En resumen, el mensaje central de la Carta es el siguiente: la fidelidad es un don que Dios concede a aquellos que, por el reconocimiento de su propia fragilidad, se disponen a recibir este don. En definitiva, la experiencia espiritual de Macario se puede comparar a la de aquél que escuchó: «mi fuerza se muestra perfecta en la flaqueza», y que por ello exclamó: «cuando soy débil, entonces soy fuerte» (2 Co 12,9-10).

 


[1] Introducción, traducción y notas del P. Samuel Fernández E., sacerdote de la arquidiócesis de Santiago de Chile, que se ha especializado en patrística. Publicada en Cuadernos Monásticos n. 126 (1998), pp. 315-321.

[2] Cf. A. Wilmart, La Lettre spirituelle de l’Abbé Macaire, Revue d’Ascétique et de Mystique, I (1920) pp. 58-83; A. Louf, Saint Macaire l’Egyptien. Lettre a ses fils, en Lettres des Pères du désert (Spiritualité Orientale, nº 42), Abbaye de Bellefontaine 1985, pp. 61-81; J. Quasten, Patrología, (BAC 217), Madrid 1985, vol. II, pp. 176-183; J. Gribomont, Macario de Egipto en Diccionario patrístico y de la antigüedad cristiana, Salamanca 1992, p. 1329. Los Apotegmas de Macario se encuentran en PG 34, cols. 236-261, para la traducción española, ver M. Elizalde (Ed.), Los dichos de los Padres del desierto. Colección alfabética de los apotegmas (Orígenes cristianos, nº 4), Buenos Aires 1986, pp. 140-153 (los Apotegmas serán citados de acuerdo a la numeración continua de la colección alfabética).

[3] Cf.

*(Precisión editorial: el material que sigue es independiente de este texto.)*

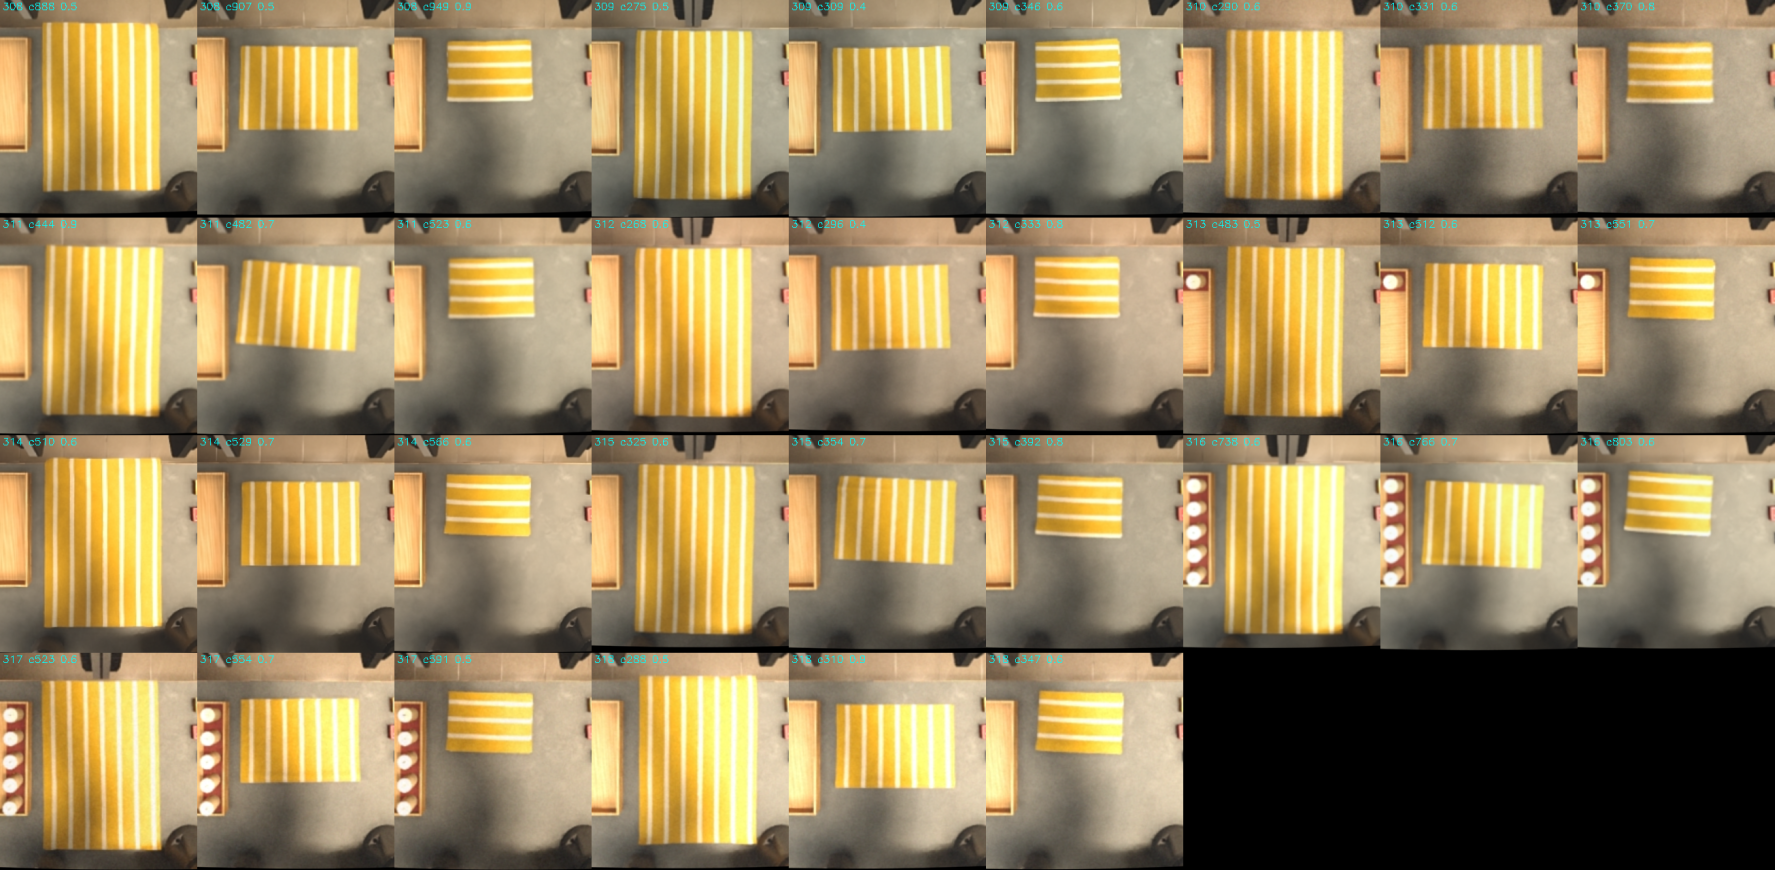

J. Guillaumont, Le problème des deux Macaires, Irénikon 48 (1975) pp. 41-59.

[4] A. Wilmart, o.c., p. 60.

[5] Genadio en su De viris illustribus, c. 10 (PL 58, cols. 1065-1066).

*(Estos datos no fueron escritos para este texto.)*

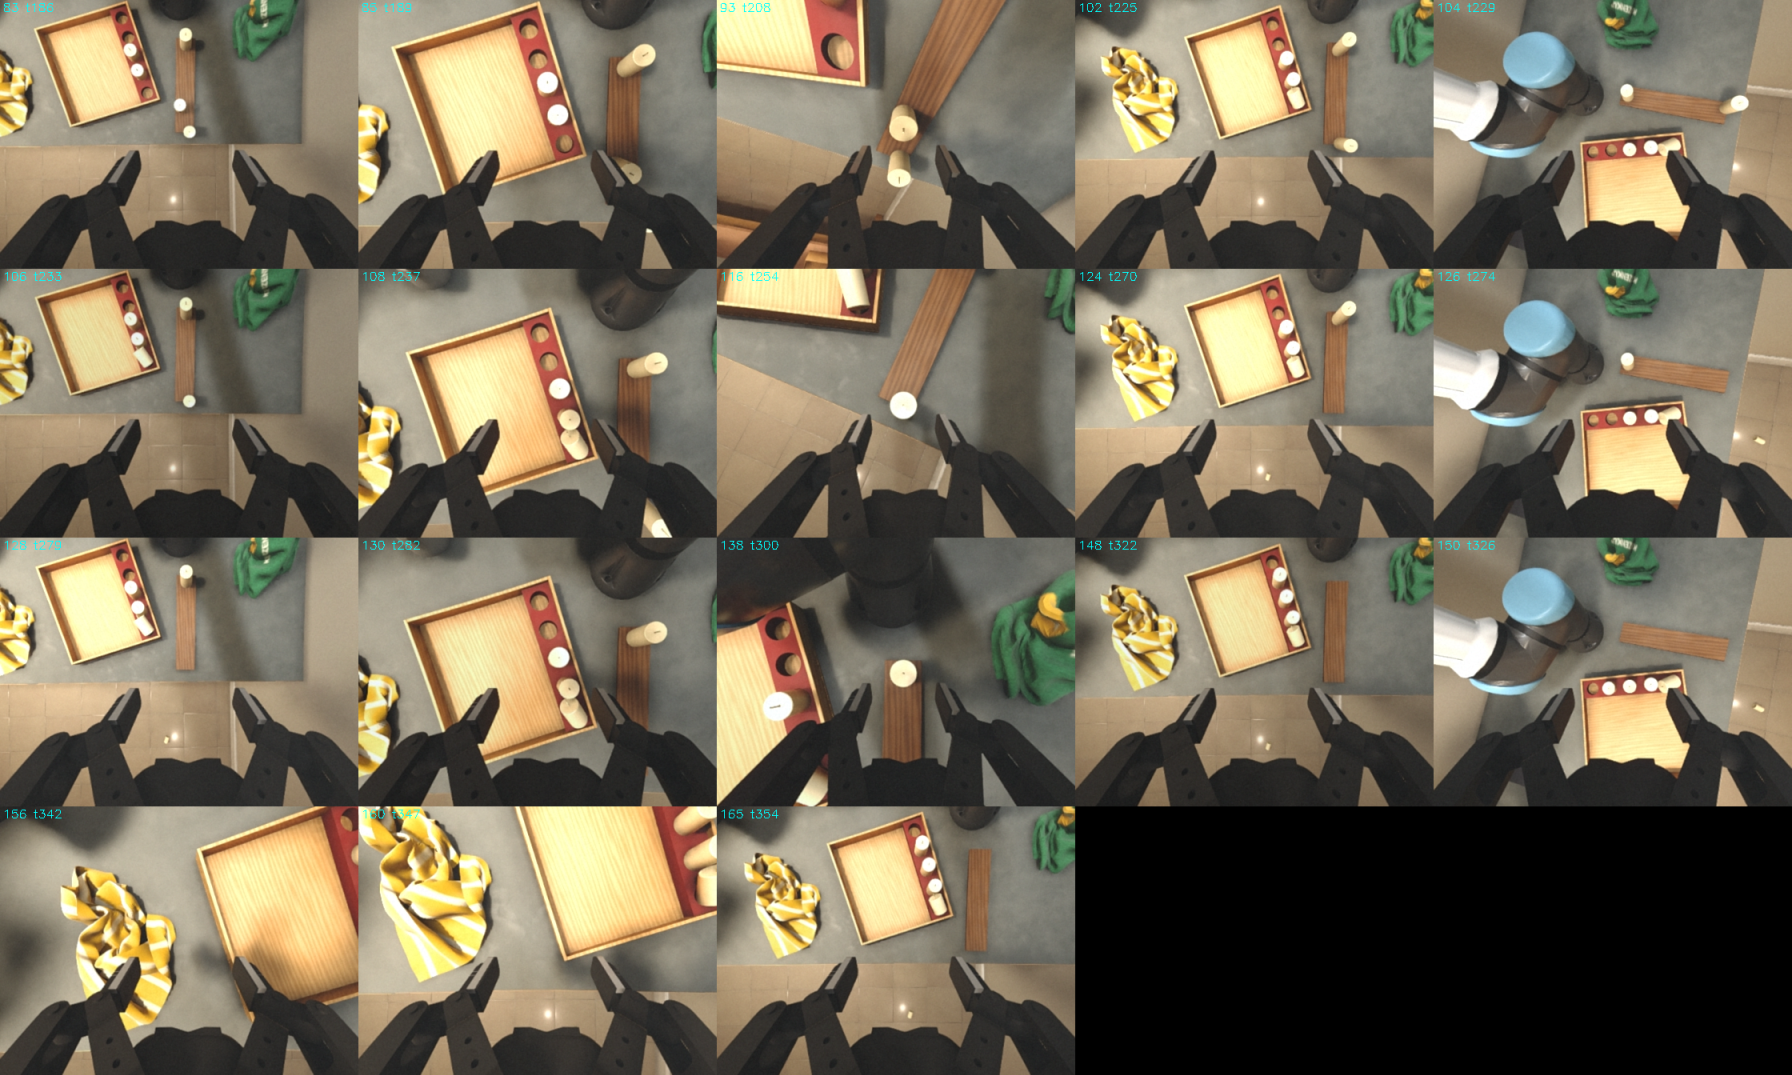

[6] Cf. A. Wilmart, o.c., pp. 60-63; A. Louf, o.c., pp. 63. 65: «La lettre à ses fils, qui a toutes les chances d’être authentique... La paternité du Grand macaire d’Égipte, universellement attestée par les manuscrits, semble aussi pouvoir être maintenue aux yeux de la critique»; J. Quasten, o.c., p. 181: «Su autenticidad no es segura en absoluto»; J. Gribomont, o.c., p. 1329: «La Carta espiritual del abad Macario... podría ser atribuida a Macario el Grande».

[7] La estructura básica es la siguiente: Si + subj. perf... tunc + fut. imp. Esto se traduce en el siguente esquema: Cuando [haya sucedido tal cosa], entonces [se realizará tal otra].

[8] Respecto de la identidad del Espíritu Santo, se da un proceso de explicitación. Al principio, para nombrarlo, se habla genéricamente de una fuerza santa (§§ 9.10.11), pero, después, es llamado explícitamente Paráclito y Espíritu Santo (§§ 11.13.14.15.17). Cf. Ps. Macario, Sermones, IV,17,1; XIII,1,2; XXVI,1,15.

[9] Se trata de algunos pasajes de la Vida copta de San Macario. Los textos en A. Louf, o.c., p. 69.

[10] Apotegmas, 467, trad. M. Elizalde, o.c., p. 145.

[11] Los pensamientos (logismoi) con rasgos personales, se encuentran en Apotegmas, 456; 486.